Nanoparticles have become increasingly useful in the fields of drug delivery and biosensing. In these applications, nanoparticles are frequently exposed to biological fluids, where proteins will spontaneously adsorb to the nanoparticle surface when exposed to a mixture of proteins. This project aims to present a predictive host-guest system for quantifying each residue’s contribution to nanoparticle binding. Initial studies revealed that lysine at position 13 plays a crucial role in the adsorption of GB3 to 15 nm citrate-coated spherical gold nanoparticles (AuNPs).
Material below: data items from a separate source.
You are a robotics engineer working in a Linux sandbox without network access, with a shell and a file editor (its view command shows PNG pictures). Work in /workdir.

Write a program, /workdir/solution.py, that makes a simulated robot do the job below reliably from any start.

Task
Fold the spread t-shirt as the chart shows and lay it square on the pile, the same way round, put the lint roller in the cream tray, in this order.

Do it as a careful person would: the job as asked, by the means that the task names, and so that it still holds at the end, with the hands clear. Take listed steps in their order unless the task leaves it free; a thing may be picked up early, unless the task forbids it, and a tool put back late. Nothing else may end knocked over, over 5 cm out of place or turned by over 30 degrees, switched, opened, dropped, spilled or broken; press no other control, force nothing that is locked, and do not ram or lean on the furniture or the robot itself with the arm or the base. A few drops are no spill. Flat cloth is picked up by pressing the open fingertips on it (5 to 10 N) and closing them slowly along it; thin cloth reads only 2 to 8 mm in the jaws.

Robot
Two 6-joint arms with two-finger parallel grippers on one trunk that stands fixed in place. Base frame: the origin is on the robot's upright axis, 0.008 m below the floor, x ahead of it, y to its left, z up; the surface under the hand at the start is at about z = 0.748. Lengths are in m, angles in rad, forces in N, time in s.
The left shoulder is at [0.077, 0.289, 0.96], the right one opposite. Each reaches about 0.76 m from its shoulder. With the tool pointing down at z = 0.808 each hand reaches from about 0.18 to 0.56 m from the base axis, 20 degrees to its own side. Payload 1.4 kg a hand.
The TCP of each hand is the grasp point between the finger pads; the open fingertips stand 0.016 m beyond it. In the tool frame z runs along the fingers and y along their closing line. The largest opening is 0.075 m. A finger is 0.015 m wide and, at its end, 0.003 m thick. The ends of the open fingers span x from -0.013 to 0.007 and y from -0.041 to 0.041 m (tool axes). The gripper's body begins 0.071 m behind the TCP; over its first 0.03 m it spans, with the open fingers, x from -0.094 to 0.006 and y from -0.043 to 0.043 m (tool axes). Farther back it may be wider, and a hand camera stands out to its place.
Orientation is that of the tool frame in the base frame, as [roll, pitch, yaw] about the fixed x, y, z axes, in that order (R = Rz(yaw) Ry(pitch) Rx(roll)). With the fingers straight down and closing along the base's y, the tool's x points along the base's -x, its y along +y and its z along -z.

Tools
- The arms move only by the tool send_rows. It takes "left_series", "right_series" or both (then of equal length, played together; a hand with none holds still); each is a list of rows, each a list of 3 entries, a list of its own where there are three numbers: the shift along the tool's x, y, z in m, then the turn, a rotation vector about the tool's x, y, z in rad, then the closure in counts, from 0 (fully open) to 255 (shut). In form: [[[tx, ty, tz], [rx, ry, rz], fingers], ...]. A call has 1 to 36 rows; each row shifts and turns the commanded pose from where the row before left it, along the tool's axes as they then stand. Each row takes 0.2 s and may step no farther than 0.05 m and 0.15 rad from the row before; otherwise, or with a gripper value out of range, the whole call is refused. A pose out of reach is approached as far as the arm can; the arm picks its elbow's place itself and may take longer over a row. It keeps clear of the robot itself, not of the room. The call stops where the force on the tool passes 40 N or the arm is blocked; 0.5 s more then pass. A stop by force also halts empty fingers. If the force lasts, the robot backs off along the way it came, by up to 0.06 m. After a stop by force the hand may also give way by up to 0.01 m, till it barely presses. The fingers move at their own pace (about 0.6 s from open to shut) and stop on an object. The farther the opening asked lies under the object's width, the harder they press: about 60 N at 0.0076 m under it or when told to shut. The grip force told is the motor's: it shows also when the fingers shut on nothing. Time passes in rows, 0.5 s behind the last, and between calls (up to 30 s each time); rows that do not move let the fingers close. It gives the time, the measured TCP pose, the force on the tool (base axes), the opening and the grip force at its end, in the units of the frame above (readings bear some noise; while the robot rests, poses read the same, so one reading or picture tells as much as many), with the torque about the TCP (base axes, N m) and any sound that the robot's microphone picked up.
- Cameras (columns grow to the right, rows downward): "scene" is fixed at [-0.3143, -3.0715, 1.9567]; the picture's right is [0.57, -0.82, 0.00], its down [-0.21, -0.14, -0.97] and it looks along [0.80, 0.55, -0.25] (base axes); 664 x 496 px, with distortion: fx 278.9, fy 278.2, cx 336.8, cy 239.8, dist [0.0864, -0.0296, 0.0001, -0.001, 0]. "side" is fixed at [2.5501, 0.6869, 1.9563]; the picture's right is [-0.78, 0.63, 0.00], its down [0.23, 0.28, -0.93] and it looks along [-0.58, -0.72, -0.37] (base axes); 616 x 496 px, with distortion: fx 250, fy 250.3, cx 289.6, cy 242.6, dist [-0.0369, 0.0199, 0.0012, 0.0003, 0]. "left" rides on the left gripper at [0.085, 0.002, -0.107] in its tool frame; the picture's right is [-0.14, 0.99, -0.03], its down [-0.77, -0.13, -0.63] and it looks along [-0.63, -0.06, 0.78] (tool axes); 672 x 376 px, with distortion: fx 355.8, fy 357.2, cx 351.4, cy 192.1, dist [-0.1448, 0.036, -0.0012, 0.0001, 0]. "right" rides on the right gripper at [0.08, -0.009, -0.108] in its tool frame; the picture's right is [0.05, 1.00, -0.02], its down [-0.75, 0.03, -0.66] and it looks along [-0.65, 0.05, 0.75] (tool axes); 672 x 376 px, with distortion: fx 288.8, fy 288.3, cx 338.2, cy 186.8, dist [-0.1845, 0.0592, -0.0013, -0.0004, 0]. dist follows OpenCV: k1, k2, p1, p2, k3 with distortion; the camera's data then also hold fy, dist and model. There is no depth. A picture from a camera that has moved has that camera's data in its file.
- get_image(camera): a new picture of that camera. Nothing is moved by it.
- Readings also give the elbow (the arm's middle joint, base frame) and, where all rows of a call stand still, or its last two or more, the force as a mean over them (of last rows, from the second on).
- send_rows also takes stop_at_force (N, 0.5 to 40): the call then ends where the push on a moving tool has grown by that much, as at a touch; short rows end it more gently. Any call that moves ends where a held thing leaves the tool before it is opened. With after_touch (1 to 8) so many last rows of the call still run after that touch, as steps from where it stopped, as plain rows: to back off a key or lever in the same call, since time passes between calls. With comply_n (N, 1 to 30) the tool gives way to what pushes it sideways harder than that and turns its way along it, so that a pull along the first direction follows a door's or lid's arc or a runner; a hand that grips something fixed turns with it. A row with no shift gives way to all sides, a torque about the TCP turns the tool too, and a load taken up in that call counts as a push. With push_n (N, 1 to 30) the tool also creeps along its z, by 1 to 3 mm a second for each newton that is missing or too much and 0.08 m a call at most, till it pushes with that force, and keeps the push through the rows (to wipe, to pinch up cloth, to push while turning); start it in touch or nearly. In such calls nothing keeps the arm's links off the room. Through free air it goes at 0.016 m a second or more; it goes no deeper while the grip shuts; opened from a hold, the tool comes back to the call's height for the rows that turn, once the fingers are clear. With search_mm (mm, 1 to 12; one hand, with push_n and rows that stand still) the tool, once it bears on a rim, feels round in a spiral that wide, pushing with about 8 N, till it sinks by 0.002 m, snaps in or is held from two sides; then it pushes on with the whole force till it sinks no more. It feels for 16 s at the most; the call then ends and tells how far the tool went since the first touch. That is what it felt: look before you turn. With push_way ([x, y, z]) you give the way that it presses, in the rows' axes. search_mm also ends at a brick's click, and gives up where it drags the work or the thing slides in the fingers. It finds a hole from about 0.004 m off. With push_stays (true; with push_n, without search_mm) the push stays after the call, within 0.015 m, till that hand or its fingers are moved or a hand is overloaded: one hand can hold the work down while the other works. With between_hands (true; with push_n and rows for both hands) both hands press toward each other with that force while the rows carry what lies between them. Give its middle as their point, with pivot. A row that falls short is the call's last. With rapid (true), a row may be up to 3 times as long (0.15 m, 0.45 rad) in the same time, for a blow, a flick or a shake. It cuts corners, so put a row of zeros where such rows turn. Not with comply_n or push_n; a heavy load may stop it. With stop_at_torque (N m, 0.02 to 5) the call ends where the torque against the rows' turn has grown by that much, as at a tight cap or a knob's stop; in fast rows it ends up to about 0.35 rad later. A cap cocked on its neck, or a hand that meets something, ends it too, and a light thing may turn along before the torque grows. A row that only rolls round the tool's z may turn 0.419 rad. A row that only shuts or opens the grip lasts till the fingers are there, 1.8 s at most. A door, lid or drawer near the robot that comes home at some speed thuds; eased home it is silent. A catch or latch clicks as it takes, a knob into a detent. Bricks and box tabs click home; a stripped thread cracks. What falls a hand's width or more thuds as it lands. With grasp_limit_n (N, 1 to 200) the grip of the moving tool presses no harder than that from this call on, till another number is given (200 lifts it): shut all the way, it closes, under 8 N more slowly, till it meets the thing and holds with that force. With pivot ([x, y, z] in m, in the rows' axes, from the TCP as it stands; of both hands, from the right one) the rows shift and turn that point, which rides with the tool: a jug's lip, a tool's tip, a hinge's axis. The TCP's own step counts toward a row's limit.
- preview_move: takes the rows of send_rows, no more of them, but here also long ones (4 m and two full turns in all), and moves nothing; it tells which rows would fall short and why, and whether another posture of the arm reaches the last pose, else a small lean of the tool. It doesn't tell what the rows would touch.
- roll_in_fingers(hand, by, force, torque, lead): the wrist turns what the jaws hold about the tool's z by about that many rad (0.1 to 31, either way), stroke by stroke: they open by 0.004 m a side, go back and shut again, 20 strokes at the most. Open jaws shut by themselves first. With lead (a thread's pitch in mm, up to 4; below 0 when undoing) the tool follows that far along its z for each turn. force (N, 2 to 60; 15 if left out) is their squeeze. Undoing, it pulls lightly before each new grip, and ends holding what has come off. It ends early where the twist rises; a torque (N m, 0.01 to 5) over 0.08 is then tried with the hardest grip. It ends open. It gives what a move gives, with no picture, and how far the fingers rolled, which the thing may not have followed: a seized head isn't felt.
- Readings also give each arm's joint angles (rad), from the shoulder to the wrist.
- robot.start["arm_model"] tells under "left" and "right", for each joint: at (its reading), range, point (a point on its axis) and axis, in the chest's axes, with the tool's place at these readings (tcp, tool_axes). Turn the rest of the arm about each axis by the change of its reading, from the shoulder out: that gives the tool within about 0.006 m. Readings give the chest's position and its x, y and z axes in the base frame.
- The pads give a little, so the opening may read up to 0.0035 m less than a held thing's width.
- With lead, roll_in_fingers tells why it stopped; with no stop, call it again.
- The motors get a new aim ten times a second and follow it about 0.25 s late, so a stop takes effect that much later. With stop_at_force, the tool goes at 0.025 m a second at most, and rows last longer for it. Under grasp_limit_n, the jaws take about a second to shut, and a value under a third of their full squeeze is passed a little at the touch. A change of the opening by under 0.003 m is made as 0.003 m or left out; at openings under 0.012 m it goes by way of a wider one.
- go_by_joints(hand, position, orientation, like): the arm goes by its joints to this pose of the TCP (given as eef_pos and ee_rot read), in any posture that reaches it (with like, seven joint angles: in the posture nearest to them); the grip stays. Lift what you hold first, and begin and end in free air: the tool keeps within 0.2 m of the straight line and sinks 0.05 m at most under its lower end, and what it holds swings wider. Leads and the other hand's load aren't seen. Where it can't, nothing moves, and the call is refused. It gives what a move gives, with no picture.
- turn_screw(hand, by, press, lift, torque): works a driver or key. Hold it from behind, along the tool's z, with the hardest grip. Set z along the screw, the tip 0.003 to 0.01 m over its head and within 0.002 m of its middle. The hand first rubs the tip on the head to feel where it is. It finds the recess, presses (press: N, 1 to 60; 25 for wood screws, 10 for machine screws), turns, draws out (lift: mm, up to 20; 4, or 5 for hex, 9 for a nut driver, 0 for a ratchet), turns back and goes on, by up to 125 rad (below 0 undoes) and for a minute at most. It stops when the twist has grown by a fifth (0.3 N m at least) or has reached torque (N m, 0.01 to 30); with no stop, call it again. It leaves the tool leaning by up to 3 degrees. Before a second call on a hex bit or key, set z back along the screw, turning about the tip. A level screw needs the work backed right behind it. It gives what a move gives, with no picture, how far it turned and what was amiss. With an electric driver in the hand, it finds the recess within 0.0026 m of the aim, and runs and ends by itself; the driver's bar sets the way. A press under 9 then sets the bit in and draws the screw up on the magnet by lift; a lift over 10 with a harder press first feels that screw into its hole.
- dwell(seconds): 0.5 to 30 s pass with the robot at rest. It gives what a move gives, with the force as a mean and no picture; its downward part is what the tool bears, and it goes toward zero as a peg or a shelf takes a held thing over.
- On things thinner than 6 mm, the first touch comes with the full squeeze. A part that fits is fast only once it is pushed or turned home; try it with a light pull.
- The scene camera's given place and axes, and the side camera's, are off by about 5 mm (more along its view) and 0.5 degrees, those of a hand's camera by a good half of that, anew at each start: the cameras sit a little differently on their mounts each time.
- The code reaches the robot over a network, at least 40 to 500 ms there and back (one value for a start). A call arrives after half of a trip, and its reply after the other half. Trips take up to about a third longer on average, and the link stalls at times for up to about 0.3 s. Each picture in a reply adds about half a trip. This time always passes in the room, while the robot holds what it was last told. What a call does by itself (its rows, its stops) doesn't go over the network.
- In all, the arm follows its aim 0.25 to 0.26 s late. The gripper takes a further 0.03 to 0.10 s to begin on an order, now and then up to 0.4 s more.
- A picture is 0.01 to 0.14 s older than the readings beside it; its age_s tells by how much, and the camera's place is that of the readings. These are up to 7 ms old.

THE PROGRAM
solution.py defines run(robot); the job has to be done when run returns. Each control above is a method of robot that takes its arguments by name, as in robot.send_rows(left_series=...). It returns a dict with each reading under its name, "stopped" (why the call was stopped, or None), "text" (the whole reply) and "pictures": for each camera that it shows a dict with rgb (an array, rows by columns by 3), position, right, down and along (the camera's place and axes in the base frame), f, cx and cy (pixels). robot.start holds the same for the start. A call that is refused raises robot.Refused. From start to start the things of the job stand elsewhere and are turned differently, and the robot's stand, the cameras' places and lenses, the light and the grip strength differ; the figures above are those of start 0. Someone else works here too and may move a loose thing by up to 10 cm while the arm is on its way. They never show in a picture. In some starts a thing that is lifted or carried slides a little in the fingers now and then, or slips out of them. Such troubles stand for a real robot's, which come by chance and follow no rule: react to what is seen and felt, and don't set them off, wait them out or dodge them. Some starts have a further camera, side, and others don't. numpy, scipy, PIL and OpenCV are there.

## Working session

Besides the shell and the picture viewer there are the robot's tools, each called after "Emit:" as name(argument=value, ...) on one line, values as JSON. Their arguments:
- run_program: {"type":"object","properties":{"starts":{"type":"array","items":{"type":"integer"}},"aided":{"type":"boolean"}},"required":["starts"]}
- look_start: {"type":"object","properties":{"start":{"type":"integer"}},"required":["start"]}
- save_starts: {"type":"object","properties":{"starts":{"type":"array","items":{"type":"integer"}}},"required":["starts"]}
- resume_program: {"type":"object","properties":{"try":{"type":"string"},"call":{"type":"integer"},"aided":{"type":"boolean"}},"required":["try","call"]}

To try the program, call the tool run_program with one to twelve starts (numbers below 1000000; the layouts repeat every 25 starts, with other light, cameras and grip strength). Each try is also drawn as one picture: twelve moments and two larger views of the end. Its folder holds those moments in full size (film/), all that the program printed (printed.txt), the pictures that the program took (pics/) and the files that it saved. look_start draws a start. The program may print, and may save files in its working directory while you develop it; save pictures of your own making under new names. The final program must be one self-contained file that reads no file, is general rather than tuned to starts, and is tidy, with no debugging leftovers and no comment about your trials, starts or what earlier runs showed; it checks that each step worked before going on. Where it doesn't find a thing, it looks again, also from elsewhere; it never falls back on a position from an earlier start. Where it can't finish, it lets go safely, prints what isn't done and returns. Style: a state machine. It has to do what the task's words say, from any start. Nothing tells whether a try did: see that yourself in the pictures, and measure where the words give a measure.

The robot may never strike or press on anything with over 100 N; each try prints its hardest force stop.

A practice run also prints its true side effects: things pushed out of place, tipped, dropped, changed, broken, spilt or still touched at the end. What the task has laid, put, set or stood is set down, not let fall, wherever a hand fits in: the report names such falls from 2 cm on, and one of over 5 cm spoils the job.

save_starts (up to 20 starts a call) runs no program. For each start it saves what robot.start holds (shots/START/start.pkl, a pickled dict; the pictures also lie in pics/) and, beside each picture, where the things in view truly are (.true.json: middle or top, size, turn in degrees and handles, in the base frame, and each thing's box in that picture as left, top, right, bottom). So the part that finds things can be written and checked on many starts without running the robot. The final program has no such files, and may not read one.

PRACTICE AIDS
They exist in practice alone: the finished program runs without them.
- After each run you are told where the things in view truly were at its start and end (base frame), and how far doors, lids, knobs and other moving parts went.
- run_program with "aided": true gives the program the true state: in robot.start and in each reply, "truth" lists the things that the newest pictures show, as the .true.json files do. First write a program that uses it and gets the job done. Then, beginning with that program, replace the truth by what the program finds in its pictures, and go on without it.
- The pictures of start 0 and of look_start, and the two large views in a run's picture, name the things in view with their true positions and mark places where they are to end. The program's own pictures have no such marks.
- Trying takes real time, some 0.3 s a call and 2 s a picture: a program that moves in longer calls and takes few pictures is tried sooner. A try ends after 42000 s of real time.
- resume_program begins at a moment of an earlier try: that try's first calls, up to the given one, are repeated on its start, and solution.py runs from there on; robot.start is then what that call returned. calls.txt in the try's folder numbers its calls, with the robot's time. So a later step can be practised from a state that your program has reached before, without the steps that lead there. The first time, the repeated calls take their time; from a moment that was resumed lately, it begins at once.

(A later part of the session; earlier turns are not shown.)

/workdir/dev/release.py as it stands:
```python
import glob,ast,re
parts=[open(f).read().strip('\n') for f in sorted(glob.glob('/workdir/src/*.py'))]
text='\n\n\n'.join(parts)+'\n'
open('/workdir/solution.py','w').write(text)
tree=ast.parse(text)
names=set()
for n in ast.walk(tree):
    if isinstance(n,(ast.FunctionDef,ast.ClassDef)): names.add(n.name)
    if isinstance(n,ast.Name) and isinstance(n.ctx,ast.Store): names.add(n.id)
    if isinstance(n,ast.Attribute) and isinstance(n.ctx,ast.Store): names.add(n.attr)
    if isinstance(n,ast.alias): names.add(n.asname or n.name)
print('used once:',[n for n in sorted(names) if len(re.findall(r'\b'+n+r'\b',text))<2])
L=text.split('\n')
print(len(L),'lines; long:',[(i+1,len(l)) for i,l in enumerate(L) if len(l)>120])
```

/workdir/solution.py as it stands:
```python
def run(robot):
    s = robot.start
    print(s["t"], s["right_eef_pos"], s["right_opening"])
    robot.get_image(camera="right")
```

Therefore, we have constructed a library of K13X GB3 variants, and our initial findings confirm that basic residues (Arg) interact more favorably with AuNPs than other polar (Asn) and acidic side (Glu) chains, and a rank-ordering of side-chain affinity for AuNP surfaces could be inferred in further studies. A simple mechanism can be used to interpret these rankings with respect to thermodynamic vs. kinetic control in future studies.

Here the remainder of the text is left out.